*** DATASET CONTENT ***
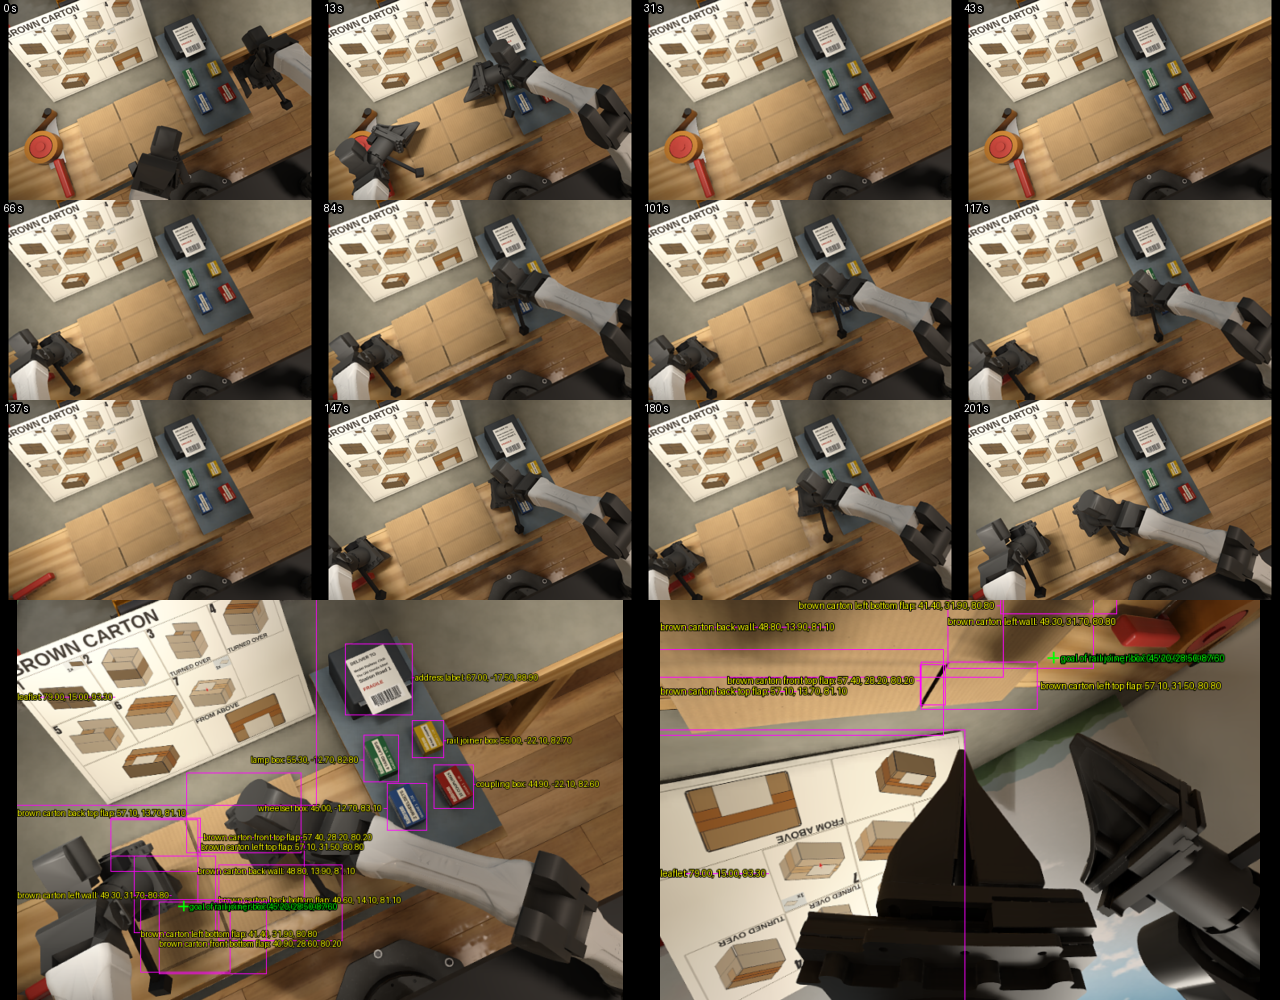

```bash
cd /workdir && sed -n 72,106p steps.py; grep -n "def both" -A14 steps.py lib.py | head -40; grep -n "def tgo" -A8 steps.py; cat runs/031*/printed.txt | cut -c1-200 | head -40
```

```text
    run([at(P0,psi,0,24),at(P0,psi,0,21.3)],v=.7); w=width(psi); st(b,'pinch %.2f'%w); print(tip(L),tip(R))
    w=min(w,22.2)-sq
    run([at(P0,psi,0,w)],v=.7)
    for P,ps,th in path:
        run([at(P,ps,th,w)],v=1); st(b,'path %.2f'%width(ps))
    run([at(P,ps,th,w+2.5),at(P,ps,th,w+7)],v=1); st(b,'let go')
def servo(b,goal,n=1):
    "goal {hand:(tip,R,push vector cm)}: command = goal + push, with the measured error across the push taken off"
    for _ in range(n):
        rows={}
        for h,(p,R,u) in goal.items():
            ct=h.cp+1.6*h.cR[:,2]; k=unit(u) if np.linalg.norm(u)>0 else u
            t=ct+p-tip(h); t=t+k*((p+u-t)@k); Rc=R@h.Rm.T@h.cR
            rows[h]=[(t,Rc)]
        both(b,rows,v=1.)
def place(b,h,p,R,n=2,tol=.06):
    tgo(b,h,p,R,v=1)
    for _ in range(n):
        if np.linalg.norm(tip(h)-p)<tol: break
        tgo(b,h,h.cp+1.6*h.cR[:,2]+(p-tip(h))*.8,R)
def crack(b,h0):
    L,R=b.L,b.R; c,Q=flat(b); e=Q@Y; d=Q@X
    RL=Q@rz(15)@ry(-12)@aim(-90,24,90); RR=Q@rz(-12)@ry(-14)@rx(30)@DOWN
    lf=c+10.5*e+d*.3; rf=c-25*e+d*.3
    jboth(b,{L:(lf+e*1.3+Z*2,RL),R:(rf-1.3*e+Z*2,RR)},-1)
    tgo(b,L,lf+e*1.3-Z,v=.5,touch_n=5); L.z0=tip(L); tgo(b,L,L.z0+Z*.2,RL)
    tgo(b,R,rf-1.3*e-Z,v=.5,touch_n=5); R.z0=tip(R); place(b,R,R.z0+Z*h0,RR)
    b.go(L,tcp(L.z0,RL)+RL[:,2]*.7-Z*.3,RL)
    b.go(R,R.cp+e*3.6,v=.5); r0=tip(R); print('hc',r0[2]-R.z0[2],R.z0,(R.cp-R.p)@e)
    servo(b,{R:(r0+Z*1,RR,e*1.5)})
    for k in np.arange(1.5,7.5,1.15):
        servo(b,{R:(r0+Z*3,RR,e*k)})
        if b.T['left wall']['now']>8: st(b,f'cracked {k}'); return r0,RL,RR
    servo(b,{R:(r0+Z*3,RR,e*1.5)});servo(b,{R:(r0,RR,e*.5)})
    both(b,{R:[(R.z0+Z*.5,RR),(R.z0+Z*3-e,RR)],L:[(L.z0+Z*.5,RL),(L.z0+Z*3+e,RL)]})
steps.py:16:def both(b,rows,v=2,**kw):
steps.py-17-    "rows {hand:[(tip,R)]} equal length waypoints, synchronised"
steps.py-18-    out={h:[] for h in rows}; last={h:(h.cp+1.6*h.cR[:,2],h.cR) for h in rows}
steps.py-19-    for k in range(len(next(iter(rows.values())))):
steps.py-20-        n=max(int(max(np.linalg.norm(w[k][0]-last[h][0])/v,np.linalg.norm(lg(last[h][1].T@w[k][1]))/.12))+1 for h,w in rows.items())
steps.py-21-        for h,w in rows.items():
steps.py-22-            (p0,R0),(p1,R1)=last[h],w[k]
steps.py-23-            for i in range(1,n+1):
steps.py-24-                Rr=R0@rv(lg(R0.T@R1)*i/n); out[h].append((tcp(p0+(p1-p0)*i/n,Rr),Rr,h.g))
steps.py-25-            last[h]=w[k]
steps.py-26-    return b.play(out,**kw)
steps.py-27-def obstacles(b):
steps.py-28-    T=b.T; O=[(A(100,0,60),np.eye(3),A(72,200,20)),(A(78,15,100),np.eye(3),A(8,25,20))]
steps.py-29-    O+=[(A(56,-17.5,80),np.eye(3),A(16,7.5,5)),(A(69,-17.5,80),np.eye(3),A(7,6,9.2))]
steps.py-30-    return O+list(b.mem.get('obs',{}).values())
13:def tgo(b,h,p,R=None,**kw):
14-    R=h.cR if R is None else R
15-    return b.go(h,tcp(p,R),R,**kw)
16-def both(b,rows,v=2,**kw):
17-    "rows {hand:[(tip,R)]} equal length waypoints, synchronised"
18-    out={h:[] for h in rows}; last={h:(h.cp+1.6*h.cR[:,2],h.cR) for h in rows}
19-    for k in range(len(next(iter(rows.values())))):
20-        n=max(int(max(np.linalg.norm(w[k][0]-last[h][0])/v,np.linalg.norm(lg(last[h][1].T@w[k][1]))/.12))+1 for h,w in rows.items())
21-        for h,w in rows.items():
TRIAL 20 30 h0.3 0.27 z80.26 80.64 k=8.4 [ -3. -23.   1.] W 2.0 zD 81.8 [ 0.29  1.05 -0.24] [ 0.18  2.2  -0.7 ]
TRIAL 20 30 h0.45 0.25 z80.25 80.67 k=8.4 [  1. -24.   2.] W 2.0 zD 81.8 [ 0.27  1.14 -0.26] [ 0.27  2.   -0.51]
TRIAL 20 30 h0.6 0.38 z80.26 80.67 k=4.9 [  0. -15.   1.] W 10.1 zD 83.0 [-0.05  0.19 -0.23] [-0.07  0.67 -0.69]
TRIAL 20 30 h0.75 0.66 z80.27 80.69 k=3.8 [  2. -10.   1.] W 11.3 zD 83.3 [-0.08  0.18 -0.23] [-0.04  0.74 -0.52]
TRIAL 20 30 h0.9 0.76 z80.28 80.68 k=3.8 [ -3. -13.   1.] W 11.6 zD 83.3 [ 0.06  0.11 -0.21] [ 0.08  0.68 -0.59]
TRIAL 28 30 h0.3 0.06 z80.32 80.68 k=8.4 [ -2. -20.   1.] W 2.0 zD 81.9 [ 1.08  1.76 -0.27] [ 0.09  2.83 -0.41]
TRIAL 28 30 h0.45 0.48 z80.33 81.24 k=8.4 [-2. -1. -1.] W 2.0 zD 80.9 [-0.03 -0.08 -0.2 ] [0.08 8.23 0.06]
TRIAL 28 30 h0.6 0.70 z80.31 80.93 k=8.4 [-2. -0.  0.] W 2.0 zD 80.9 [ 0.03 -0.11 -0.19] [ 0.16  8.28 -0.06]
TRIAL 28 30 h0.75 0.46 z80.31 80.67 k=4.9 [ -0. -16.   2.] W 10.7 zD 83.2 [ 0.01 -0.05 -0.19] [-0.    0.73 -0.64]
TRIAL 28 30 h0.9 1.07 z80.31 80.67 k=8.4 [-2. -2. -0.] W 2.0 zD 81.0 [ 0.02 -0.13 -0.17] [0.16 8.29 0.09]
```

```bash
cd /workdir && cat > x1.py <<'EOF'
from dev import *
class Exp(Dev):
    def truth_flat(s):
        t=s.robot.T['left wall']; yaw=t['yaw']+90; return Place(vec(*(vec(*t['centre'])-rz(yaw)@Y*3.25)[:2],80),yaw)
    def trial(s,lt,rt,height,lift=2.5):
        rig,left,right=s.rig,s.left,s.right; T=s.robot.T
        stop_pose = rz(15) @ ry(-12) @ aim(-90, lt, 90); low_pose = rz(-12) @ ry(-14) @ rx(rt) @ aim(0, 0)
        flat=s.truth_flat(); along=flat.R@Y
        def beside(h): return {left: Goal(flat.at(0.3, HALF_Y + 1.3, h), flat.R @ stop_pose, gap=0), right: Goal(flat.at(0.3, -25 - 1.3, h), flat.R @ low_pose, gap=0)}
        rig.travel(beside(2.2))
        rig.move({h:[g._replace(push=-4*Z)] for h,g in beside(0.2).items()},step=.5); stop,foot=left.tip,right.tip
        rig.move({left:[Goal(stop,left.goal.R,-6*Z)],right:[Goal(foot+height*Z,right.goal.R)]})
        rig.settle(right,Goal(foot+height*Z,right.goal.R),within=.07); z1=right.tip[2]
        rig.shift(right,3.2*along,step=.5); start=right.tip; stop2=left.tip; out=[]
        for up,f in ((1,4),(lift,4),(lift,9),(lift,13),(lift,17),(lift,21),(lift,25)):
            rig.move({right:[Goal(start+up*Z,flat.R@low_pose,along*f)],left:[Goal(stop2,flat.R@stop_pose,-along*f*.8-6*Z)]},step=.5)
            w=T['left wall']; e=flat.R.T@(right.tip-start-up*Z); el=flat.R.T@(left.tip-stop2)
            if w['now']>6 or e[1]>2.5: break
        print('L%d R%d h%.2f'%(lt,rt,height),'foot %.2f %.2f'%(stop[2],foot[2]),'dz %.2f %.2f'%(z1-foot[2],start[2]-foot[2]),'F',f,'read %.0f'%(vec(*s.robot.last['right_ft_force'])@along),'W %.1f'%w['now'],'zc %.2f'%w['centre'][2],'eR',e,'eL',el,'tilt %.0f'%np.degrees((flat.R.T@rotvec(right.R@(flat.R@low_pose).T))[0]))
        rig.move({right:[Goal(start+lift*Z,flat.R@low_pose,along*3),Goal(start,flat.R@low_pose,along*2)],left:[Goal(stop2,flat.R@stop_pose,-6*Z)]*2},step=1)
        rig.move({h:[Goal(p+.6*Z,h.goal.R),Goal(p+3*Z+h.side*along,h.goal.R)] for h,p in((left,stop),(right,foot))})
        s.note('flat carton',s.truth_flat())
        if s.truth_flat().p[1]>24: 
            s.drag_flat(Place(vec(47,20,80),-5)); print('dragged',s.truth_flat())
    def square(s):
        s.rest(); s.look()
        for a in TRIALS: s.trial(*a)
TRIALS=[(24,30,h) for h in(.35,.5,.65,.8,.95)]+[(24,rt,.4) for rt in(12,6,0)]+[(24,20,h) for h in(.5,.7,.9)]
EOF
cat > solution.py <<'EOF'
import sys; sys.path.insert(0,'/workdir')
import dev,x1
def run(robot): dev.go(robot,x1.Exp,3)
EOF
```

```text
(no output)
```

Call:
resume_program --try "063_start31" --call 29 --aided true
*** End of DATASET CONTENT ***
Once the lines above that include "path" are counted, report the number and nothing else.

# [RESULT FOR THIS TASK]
3